Roman : La mystérieuse robe blanche (1)
Roman :
La mystérieuse robe blanche
Martine POUTOU
1
En ce début 1994, je rentrais dans la cinquantaine.
Mon Dieu ! Un demi-siècle !
Comme le temps avait passé vite !
La vie était donc si courte ?
Mamilou me le disait si souvent.
Ainsi, mes souvenirs émergeaient, remontant au temps de ma jeunesse. A cet âge de la vie où le passé vous rattrape, refaisant soudain surface, voilà qu’il me ramène au temps jadis, au temps de la désinvolture.
En ce temps-là, je balayais les jours d’un revers de la main.
Alors qu’aujourd’hui, le présent se conjugue au passé.
Les projets d’avenir perdent un peu d’élan.
Le mécanisme de l’horloge un peu rouillé cherche à prolonger les heures.
Le dynamisme s’appauvrit laissant place à la nonchalance.
Mon village et ses alentours n’ont rien perdu de leur charme et de leur paisibilité.
Rien ne me lassait, ni mon attrait pour cette terre pas plus que mon amour pour Pierre.
Salma et Maël, nos enfants respectifs, nageaient en plein bonheur.
On ne manquait aucune occasion d’être ensemble.
L’idée qu’ils soient heureux suffisait à nous satisfaire.
Je savais que, tant qu’il y aurait de l’amour en moi et autour de moi, il y aurait de la vie.
J’avais pris l’habitude d’aller marcher un peu tous les matins, admirant l’aurore dans toute sa magnificence.
Mais ces derniers temps, j’étais moins alerte, je me fatiguais plus vite, souffrant de lombalgies.
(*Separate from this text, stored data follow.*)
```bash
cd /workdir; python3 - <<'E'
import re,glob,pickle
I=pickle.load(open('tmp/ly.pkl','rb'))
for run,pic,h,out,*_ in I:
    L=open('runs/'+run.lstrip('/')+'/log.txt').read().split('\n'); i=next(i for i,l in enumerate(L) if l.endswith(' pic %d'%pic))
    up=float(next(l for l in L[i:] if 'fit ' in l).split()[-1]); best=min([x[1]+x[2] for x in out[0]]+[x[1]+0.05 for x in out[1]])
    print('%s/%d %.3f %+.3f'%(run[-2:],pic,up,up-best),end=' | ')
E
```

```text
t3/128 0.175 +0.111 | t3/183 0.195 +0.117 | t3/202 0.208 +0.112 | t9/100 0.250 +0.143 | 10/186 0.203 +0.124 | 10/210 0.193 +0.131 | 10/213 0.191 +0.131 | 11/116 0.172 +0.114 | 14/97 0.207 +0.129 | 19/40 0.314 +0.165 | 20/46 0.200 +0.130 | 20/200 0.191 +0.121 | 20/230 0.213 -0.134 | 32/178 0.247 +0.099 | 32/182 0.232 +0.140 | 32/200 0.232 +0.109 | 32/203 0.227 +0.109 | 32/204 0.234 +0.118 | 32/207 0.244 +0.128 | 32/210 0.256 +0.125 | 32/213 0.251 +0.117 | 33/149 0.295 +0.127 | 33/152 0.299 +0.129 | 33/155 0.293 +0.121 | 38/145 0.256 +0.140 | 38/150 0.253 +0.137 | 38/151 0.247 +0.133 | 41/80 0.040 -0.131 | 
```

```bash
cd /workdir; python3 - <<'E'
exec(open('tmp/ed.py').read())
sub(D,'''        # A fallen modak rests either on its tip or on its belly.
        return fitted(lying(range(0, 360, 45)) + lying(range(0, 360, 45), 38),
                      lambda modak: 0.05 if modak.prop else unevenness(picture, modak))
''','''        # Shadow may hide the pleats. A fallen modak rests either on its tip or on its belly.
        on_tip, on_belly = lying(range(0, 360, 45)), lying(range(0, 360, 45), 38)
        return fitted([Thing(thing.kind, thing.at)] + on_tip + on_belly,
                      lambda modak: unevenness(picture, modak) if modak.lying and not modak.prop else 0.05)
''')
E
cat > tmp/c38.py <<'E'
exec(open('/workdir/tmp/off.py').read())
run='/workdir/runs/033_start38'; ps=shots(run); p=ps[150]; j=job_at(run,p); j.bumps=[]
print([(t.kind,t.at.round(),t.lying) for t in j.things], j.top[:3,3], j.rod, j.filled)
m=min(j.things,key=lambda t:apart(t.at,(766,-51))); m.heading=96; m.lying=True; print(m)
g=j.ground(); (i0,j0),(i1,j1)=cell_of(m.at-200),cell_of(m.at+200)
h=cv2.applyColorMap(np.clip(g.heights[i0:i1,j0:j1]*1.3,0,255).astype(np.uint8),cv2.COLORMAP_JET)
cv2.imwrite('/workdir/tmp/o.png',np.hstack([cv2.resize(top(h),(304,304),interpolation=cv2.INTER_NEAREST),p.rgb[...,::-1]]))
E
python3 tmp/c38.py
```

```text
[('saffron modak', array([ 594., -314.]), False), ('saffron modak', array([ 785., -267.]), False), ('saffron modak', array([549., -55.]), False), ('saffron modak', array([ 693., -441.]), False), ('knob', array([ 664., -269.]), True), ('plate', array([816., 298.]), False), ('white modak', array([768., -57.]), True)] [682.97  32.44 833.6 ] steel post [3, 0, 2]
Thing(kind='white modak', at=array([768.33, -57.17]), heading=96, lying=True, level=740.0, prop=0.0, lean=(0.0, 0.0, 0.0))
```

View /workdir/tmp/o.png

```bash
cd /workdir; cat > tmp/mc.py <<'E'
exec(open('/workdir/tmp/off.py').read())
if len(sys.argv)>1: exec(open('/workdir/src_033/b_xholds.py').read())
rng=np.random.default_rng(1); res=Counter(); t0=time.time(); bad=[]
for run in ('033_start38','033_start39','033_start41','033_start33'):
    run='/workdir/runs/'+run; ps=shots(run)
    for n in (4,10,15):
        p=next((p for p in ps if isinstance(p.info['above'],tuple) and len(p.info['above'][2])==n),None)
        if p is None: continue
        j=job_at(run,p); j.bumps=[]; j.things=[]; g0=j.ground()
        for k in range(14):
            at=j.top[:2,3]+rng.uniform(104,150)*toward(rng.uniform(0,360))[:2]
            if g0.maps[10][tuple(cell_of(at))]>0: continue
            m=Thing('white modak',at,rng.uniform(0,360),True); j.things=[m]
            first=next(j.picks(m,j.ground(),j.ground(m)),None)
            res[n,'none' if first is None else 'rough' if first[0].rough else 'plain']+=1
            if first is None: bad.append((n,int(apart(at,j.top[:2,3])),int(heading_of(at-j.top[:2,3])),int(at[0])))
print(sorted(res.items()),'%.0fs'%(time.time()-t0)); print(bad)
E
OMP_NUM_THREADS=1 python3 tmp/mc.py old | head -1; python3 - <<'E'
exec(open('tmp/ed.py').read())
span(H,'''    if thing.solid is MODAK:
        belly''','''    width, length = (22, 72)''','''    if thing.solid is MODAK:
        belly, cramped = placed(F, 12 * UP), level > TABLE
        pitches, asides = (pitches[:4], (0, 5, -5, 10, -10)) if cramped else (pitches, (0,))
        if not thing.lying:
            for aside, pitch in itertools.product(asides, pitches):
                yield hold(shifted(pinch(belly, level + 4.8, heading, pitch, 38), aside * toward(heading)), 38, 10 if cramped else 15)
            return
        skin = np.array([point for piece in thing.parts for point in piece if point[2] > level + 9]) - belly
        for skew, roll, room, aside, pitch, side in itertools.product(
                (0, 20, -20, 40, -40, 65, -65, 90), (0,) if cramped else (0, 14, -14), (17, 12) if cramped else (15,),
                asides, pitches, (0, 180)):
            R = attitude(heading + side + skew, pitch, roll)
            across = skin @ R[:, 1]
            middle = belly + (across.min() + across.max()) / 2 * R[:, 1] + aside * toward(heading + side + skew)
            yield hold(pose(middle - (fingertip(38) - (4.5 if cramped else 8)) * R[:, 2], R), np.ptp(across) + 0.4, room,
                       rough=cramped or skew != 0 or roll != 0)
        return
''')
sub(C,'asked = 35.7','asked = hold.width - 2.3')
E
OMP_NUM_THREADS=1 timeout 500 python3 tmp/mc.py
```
Je passais plus de temps à méditer, songeant très souvent à ma vie, le film défilant par séquences sur l’écran de mes jours. Pas un seul ne passait sans que le souvenir de mon enfant perdu ne vienne harceler mon coeur de sa plainte miséreuse. J’aurais aimé pouvoir extraire cette lame d’acier qui triturait mes chairs. Mais en vain !
Je sais bien que, chacun à sa façon, porte sa croix en ce monde, d’une manière ou d’une autre. On voit tant de misères autour de soi, de violences, de trahisons, de souffrances, par lesquelles certains ne vivent pas, ils survivent.
Chaque vie paye de son combat le bonheur si éphémère.
Malgré cela, la vie vaut bien d’être vécue.
Dans les moments douloureux, Pierre me disait souvent :
Demain, il fera beau !
Dans ce lieu paisible et verdoyant où je vis, dans ce village niché entre bois et collines où l’on respire l’air pur venu de la montagne, les couleurs changeantes du ciel déversent sur nos âmes ses pastels délavés passant du gris au bleu, au gris-bleu, au rose-lilas, au gré du temps qui passe.